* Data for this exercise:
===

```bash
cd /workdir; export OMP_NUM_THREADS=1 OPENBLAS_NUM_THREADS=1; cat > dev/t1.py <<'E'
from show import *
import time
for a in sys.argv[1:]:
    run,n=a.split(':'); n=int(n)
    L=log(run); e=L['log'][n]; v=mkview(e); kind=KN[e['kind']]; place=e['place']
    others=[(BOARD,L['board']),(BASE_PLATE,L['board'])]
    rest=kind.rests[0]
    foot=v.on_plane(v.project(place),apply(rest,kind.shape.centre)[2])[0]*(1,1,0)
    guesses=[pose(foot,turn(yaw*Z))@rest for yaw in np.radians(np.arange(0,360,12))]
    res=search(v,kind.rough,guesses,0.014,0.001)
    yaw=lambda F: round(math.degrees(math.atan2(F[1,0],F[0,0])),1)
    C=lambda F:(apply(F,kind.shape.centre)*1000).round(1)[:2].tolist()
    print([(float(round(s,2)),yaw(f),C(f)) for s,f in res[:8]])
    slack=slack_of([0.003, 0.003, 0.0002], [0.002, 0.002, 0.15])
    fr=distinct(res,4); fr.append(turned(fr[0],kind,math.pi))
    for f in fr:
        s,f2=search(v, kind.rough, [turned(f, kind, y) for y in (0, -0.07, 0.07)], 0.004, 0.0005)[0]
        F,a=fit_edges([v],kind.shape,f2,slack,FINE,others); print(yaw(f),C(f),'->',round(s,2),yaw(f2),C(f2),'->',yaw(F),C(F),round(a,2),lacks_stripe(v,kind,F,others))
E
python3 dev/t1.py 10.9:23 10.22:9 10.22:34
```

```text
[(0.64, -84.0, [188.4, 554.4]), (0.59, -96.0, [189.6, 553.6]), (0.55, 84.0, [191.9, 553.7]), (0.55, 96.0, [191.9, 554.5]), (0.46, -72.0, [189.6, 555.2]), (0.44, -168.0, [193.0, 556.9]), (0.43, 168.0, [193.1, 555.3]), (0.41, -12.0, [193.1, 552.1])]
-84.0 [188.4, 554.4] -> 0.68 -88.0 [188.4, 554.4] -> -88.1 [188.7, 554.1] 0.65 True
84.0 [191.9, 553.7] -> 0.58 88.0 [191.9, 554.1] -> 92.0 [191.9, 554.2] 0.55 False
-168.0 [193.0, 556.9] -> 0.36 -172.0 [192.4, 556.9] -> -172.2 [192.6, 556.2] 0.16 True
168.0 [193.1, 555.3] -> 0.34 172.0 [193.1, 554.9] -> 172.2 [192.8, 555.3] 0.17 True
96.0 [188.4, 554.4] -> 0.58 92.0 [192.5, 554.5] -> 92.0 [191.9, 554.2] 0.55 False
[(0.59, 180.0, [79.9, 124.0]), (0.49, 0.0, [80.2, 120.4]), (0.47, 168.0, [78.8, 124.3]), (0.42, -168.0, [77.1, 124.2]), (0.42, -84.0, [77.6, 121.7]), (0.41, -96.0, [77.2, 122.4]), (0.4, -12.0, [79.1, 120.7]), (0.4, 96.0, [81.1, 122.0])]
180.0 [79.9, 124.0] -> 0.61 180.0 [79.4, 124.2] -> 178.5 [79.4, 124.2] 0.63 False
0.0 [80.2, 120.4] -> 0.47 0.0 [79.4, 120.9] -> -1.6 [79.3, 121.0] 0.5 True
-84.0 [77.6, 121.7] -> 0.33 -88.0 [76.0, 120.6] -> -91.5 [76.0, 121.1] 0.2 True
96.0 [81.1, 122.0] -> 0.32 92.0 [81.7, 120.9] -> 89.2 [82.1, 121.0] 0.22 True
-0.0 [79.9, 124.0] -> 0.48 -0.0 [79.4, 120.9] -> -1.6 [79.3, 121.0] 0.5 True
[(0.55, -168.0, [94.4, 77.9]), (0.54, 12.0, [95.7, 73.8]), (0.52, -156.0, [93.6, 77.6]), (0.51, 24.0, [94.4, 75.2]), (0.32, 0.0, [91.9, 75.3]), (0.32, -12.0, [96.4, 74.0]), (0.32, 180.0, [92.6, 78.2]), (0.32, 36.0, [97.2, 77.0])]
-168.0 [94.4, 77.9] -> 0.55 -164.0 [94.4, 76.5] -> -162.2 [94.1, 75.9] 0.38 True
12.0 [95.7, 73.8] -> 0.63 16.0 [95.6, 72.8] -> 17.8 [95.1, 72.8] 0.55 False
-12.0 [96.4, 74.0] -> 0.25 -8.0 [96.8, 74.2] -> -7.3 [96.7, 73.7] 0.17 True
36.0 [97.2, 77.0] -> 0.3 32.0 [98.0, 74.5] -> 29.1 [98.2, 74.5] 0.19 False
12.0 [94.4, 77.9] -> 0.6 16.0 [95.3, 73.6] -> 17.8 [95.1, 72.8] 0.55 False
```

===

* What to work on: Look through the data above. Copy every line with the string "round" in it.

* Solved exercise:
    yaw=lambda F: round(math.degrees(math.atan2(F[1,0],F[0,0])),1)
    C=lambda F:(apply(F,kind.shape.centre)*1000).round(1)[:2].tolist()
    print([(float(round(s,2)),yaw(f),C(f)) for s,f in res[:8]])
        F,a=fit_edges([v],kind.shape,f2,slack,FINE,others); print(yaw(f),C(f),'->',round(s,2),yaw(f2),C(f2),'->',yaw(F),C(F),round(a,2),lacks_stripe(v,kind,F,others))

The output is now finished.